Olutosin Oduwole (left) and attorney Jeffrey Urdangen pose for a picture at the Northwestern University Pritzker School of Law. Credit: Photo courtesy of Jeffrey Urdangen
The former White House occupant’s second impeachment trial will soon begin. It is alleged he incited a horde of overwhelmingly white ultranationalists. The outcome was a graphic unfolding of domestic terrorism for all to see. Extremists placed politicians in extremis.
As I watched authentic acts of terrorism at the Capitol, my thoughts went to the case of a former client, Olutosin Oduwole, also known as Tosin. He was wrongly accused of attempting to make a terrorist threat in July 2007 under Illinois’ anti-terrorism law, which the state had enacted a few years prior.
Then 22, Tosin was attending college in southern Illinois when local police officers searched his locked and abandoned car, immobilized by an empty gas tank. Police found a crumpled piece of paper under a seat with words written in his hand, including these:“send $2 to….paypal account if this account doesnt reach $50,000 in the next 7 days then a murderous rampage similar to the VT shooting will occur at another highly populated university. THIS IS NOT A JOKE!” (Editor’s note: Several months prior, a Virginia Tech University student had shot and killed 32 people on campus and wounded 17 others.)

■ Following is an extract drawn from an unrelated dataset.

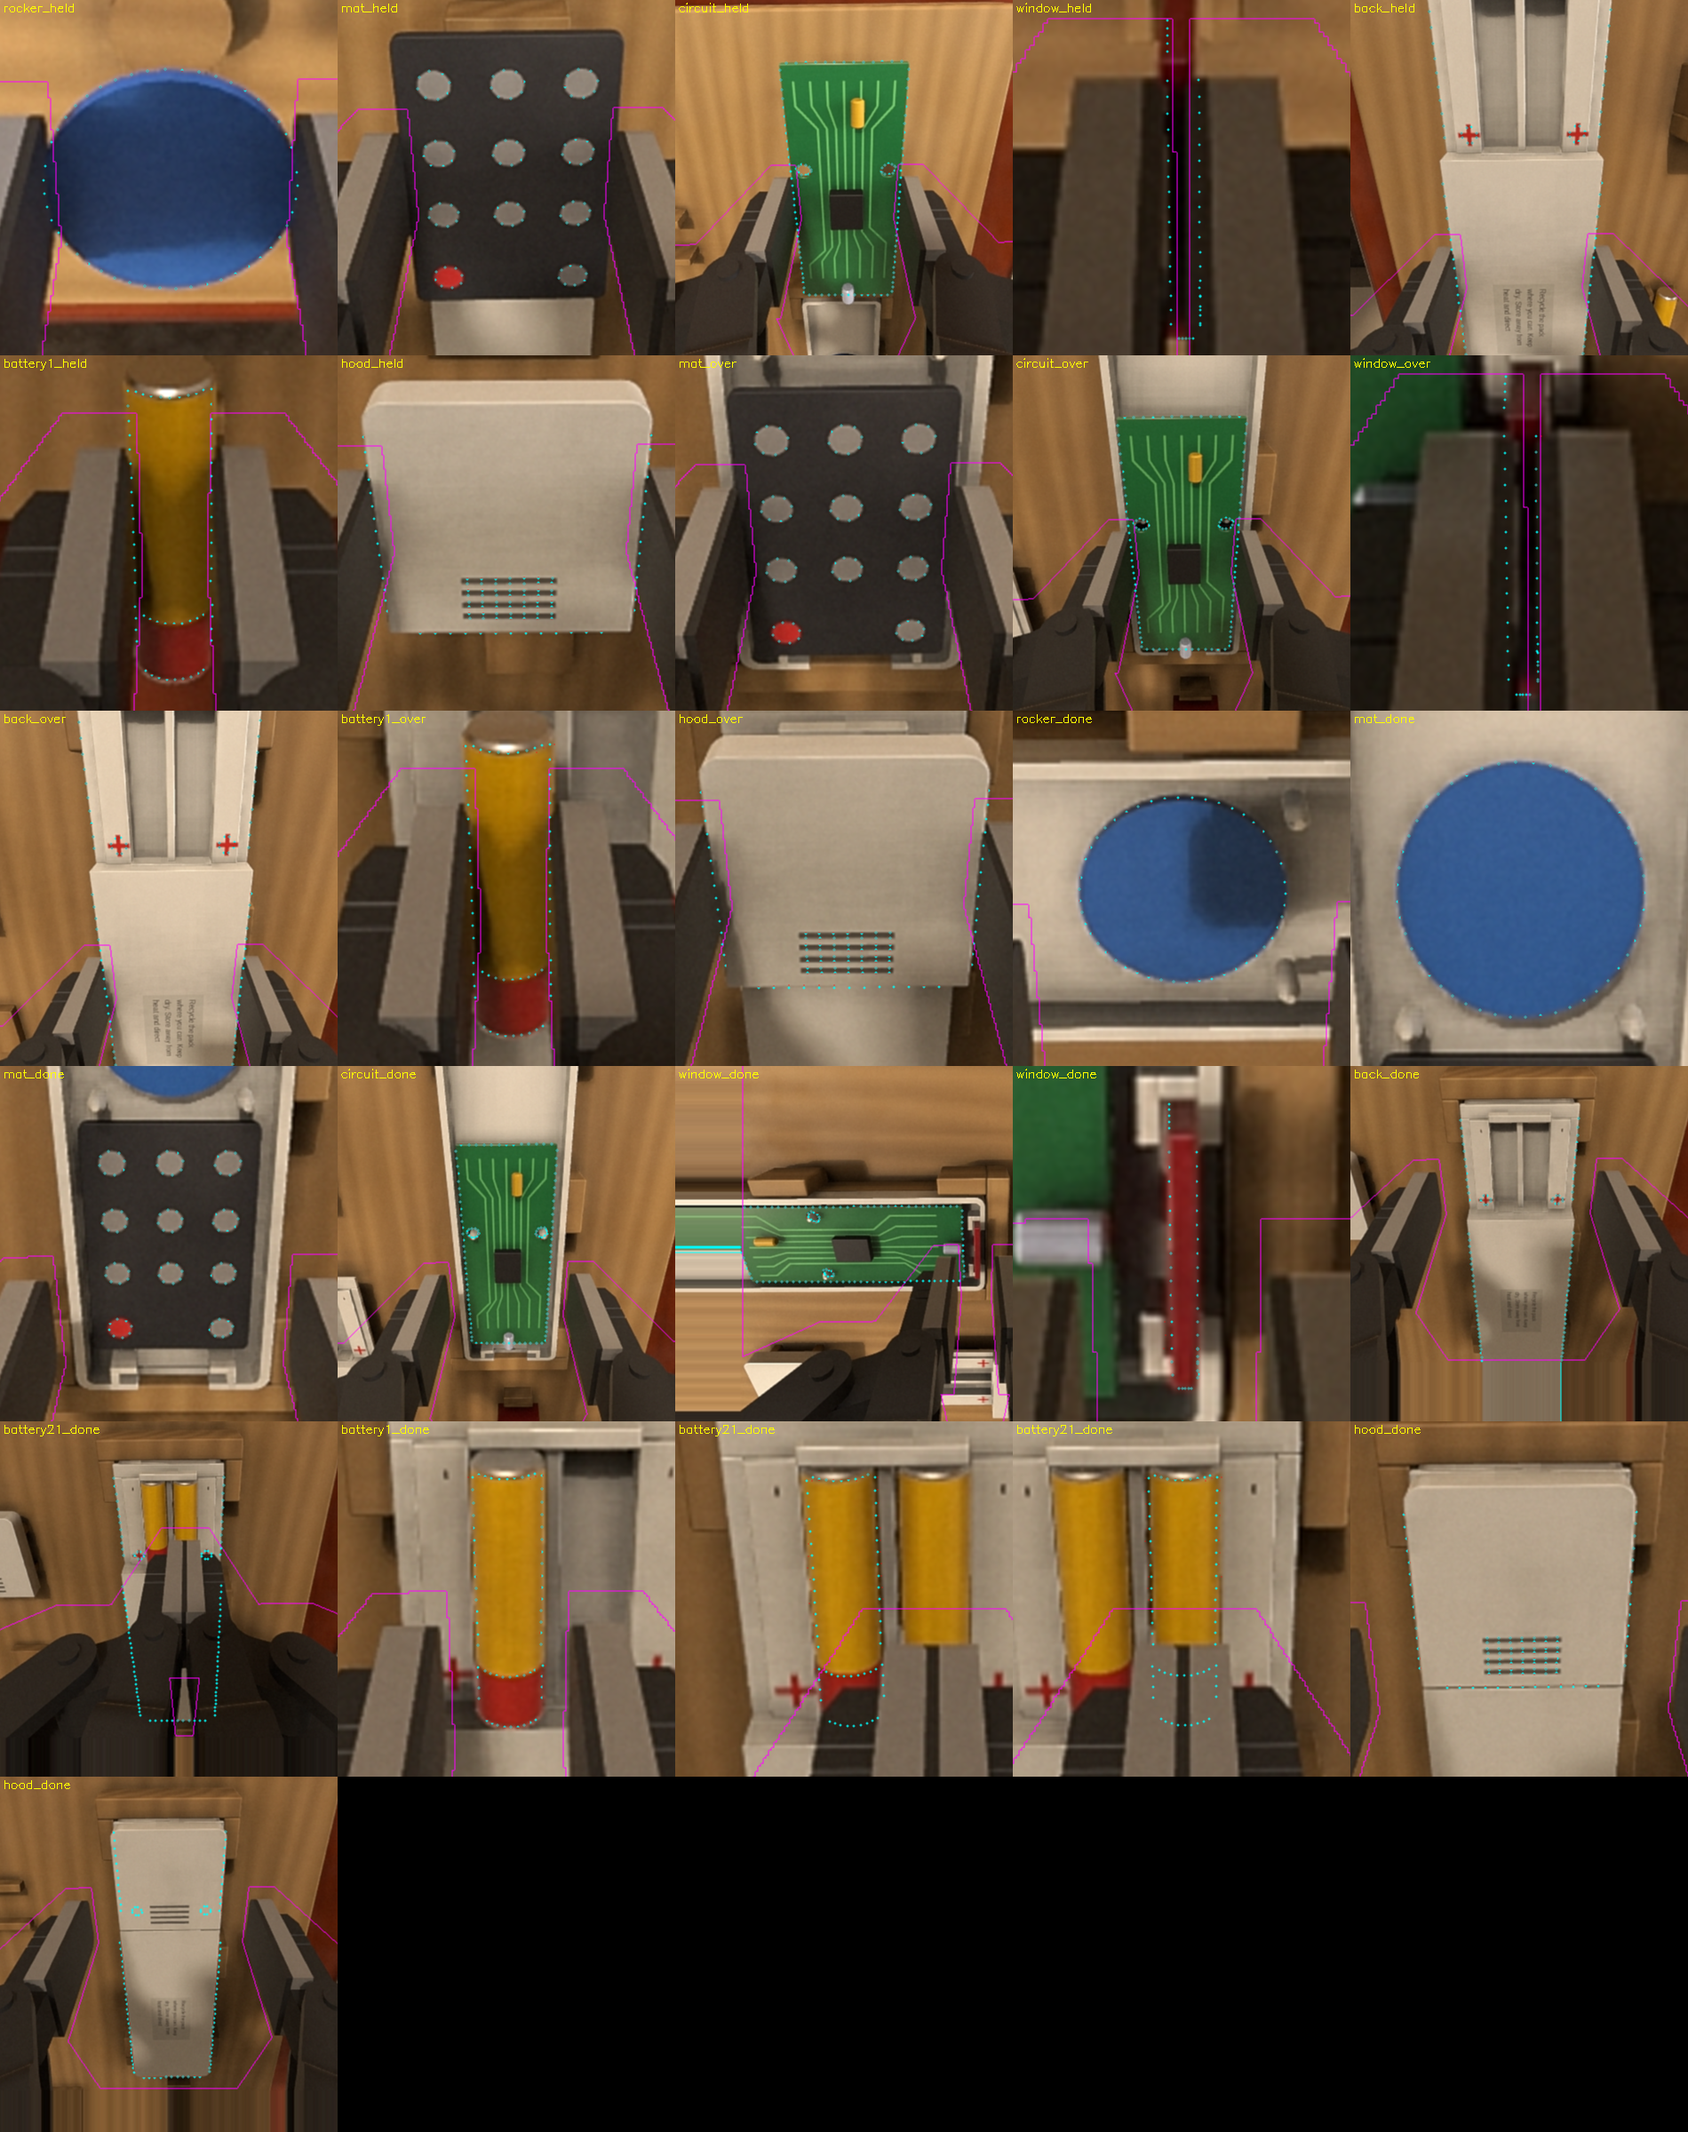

Graphic and violent stanzas are a staple of gangsta rap. Tosin was a talented lyricist of that genre with an impressive YouTube following. In his apartment were binders with hundreds of pages of his notes and compositions. These were seized by the same police agency while executing a search warrant. This extensive collection of lyrics, statements by friends explaining the musical genesis of words on the paper from the car, and the failure to identify any violent tendencies of young Tosin were all insufficient to persuade the authorities to rethink what they were doing. This Black man of Nigerian heritage would be prosecuted as a terrorist. Bail was set at $1 million.
Before trial, the judge rejected our arguments that the charge should be dismissed because it criminalized speech and violated the First Amendment.
Madison County was then 8% African American, substantially below the national proportion. Precisely one Black citizen appeared in the jury pool at the start of the 2011 trial. Over the defense’s objection, he was promptly excused by the prosecutor. Despite the county being the home to universities and colleges, I saw few students in the courtroom that day. One person in their 20s made it onto the jury. The rest of the group was predominantly rural and in their late- middle ages or elderly years. The young person on the jury seldom listened to rap, but at least she had heard of the musical style. Most of the jury panel had not.
At trial, the state’s case was replete with images of guns, college shootings, and inflammatory yet harmless videos from our client’s laptop. Our defense was that the prosecution’s case was bereft of evidence that Tosin had attempted to communicate a threat and that the words on the paper were lyrics. To underscore this point, a criminologist and expert in rap and hip-hop culture appeared for our side at trial. She concluded that the words prosecutors viewed as a threat were simply the formative stages of a rap song.
Despite her expert opinion and testimony from friends describing Tosin’s process of writing those lyrics, when the all-white jury’s verdict was handed to the white clerk, the pre-ordained outcome was confirmed. Guilty. The white judge imposed a five-year prison sentence at the Illinois Department of Corrections.
Two years later, a unanimous panel of the Fifth District Appellate Court released its enlightened opinion, stating that the evidence put forth by the prosecution was insufficient to convict Tosin. Sidestepping the First Amendment issue, the court held that “The record reveals that there was no evidence of a communication of the writing in any form and no evidence that the defendant ever had a plan to disseminate it.” The decision constituted an acquittal by the appellate court, thus foreclosing the state from retrying Tosin.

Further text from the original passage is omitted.